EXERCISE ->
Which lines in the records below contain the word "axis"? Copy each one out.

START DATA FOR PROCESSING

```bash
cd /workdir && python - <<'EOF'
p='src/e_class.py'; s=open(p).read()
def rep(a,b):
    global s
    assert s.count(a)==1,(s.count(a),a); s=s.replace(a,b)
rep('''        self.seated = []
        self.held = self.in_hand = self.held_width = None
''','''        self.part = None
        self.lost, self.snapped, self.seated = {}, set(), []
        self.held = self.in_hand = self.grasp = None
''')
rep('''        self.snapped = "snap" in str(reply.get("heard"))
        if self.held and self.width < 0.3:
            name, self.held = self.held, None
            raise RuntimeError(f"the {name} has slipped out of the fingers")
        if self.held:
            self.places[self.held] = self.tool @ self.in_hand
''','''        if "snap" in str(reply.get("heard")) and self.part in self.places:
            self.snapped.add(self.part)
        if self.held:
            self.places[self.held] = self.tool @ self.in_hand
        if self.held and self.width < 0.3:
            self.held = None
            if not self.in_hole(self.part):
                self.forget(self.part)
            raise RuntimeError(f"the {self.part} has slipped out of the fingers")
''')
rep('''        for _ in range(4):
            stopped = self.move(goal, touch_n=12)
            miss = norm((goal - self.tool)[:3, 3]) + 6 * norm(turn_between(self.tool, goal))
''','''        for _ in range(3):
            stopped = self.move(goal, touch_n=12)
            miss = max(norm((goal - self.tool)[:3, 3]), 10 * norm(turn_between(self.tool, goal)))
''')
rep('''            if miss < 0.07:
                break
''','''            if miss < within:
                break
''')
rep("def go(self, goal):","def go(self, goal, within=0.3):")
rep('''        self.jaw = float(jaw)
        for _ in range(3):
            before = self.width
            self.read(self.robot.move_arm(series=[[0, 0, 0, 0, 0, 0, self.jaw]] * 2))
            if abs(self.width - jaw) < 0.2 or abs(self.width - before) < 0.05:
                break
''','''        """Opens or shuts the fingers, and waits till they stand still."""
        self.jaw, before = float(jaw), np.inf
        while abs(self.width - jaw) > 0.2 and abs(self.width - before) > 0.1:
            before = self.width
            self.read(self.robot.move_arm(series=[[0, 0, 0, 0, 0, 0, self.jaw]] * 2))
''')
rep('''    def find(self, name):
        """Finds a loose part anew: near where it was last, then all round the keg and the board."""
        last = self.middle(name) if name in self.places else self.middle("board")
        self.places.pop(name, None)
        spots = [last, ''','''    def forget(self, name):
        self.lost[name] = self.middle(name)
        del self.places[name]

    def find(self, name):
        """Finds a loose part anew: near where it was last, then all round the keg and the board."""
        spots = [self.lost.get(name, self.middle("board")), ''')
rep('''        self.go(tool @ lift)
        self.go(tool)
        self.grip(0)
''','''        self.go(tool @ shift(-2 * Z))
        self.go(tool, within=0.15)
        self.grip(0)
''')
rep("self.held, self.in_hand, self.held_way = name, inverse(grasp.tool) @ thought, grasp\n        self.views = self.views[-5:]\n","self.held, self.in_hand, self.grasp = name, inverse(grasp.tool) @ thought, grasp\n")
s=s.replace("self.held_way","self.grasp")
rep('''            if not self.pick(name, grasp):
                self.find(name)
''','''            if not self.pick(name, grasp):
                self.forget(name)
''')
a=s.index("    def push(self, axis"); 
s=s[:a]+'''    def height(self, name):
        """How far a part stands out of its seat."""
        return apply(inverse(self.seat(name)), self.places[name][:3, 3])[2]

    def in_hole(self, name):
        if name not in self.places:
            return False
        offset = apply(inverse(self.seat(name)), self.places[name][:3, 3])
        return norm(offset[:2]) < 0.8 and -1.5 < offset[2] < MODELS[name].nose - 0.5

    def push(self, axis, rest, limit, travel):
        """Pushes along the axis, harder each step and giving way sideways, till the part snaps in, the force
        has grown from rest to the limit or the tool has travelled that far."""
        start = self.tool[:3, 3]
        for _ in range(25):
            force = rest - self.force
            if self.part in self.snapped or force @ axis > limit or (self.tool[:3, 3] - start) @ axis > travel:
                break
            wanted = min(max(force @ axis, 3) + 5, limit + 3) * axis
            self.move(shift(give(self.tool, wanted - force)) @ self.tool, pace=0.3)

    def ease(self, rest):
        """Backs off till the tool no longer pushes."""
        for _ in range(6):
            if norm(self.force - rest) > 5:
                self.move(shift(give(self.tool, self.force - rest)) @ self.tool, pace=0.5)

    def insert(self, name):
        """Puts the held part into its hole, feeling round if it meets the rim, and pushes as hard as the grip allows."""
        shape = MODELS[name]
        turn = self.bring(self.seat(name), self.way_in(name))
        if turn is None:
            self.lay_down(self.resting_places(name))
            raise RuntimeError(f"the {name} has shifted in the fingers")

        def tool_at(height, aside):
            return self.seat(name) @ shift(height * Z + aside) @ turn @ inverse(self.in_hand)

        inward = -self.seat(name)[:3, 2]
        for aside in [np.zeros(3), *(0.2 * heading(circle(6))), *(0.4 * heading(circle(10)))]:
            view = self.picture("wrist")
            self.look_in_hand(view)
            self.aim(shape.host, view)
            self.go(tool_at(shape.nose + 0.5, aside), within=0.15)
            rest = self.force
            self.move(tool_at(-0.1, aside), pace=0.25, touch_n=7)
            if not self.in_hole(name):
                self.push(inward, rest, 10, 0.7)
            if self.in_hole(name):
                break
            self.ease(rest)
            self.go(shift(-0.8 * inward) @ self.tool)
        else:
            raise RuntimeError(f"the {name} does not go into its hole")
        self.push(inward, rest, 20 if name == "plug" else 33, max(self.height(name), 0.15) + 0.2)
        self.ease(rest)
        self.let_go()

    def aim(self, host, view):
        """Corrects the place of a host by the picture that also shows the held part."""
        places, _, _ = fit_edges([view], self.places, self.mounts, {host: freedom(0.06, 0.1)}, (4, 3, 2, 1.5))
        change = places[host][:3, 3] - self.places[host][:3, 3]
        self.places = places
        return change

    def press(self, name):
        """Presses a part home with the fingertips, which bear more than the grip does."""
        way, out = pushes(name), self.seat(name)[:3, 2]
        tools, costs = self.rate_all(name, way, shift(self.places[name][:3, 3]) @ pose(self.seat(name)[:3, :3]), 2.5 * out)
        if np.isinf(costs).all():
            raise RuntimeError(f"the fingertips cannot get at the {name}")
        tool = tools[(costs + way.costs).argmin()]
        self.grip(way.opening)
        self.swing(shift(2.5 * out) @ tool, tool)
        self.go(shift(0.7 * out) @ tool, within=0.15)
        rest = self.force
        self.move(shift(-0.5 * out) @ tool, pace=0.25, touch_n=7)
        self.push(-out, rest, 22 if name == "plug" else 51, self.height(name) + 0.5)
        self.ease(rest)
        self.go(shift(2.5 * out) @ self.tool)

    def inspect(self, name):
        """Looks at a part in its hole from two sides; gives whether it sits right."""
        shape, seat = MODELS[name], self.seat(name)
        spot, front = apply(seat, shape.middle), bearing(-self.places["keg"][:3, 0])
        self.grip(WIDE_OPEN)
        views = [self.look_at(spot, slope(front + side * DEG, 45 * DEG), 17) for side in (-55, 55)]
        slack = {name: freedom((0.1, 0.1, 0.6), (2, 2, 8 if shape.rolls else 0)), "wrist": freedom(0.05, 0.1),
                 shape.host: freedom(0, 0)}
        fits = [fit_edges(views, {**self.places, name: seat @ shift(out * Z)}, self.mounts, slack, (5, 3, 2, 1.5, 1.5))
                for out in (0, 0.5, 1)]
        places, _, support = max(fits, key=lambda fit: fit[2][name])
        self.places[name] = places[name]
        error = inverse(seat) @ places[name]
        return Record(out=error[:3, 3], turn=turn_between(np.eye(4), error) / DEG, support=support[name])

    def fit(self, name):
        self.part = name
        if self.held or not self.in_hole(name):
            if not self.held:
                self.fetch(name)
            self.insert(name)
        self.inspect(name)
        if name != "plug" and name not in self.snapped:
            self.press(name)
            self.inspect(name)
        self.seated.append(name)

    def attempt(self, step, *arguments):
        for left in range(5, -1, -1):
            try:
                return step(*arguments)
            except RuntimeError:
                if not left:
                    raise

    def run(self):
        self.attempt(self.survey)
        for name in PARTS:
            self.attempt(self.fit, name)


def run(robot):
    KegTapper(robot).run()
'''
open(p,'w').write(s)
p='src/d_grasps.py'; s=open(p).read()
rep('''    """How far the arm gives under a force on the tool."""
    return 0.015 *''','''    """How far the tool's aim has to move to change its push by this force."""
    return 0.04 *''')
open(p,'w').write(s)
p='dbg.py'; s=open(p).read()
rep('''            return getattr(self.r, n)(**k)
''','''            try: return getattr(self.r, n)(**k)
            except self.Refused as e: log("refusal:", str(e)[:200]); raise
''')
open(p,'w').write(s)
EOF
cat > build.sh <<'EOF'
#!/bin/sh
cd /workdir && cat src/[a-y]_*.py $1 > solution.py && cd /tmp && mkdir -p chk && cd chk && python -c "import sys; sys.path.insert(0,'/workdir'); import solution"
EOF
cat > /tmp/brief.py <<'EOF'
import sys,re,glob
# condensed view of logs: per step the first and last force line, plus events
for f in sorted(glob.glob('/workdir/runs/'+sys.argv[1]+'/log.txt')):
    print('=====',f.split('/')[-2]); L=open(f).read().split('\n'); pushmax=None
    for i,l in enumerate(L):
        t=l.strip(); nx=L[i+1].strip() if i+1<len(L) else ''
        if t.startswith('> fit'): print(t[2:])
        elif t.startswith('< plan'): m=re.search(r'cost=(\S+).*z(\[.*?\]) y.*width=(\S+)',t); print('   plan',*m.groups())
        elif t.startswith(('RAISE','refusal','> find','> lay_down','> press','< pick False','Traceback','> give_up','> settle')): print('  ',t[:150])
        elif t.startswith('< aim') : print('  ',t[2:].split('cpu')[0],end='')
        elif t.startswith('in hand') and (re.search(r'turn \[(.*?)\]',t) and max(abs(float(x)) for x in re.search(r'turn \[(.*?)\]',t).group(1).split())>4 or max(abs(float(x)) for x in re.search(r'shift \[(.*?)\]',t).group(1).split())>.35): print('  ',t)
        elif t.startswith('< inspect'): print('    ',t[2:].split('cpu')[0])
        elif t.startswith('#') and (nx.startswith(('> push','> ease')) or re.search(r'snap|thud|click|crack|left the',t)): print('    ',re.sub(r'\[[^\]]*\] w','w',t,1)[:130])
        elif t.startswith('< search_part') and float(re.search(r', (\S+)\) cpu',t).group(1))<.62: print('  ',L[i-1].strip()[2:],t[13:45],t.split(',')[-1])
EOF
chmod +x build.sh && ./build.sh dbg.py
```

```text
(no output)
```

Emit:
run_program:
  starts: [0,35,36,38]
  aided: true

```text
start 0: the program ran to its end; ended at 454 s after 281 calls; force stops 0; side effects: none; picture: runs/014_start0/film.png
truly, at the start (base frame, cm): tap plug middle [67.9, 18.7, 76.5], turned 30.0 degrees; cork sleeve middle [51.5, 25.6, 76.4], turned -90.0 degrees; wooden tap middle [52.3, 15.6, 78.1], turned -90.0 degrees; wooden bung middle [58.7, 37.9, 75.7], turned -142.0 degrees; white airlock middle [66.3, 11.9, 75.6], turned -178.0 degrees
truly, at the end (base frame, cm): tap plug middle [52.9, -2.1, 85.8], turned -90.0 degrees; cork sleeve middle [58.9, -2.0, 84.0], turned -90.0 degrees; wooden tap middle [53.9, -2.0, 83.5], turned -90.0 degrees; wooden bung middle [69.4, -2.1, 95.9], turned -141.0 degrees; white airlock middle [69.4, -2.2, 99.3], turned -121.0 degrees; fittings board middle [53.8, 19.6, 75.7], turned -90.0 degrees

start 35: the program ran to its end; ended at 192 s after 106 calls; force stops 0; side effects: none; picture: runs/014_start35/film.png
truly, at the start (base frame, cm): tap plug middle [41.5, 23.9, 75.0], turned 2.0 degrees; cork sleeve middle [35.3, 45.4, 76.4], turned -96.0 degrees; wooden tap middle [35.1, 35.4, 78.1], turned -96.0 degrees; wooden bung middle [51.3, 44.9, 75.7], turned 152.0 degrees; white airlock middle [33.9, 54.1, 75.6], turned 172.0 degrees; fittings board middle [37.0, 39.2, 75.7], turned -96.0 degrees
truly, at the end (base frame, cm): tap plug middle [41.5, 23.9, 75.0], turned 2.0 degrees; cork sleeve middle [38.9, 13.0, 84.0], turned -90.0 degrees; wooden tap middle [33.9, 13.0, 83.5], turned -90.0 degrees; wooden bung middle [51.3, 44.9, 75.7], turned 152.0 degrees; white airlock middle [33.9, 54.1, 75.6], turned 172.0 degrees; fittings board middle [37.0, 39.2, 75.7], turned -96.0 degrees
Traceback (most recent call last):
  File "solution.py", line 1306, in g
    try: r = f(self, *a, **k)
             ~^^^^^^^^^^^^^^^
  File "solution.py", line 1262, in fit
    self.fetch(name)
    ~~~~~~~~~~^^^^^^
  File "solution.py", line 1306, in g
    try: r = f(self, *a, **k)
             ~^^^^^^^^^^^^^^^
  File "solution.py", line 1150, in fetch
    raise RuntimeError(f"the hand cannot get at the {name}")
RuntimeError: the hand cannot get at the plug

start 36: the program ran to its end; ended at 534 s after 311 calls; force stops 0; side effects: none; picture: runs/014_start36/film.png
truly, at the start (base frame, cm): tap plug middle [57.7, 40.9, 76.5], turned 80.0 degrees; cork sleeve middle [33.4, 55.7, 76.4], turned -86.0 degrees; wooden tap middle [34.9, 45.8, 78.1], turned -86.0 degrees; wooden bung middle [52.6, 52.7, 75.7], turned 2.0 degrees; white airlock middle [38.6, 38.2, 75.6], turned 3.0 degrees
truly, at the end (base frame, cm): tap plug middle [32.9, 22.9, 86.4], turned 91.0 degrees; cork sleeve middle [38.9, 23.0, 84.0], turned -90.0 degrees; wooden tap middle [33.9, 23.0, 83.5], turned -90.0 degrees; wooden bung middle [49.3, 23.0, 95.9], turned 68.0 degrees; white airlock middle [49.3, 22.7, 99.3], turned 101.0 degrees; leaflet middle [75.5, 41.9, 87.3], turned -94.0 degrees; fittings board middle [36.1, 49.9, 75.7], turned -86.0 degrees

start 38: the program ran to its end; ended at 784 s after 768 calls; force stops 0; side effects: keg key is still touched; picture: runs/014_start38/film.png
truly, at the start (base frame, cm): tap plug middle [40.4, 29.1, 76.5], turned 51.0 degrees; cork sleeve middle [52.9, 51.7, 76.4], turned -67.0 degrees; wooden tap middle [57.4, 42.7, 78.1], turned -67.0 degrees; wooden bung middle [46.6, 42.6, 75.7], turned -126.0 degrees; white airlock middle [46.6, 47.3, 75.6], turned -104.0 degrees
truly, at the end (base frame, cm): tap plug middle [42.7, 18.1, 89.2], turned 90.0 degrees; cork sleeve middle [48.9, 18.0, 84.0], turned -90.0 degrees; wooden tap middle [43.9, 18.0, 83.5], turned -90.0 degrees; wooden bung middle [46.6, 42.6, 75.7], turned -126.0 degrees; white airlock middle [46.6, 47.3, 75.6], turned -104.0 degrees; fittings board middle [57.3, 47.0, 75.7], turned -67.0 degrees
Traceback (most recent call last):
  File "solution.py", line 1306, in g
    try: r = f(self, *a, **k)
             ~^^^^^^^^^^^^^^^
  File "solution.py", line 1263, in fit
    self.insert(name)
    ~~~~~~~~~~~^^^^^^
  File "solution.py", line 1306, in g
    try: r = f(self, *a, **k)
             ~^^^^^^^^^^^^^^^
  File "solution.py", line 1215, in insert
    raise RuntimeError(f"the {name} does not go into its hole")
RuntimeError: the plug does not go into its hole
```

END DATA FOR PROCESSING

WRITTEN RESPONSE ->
a=s.index("    def push(self, axis"); 
    def push(self, axis, rest, limit, travel):
        """Pushes along the axis, harder each step and giving way sideways, till the part snaps in, the force
            if self.part in self.snapped or force @ axis > limit or (self.tool[:3, 3] - start) @ axis > travel:
            wanted = min(max(force @ axis, 3) + 5, limit + 3) * axis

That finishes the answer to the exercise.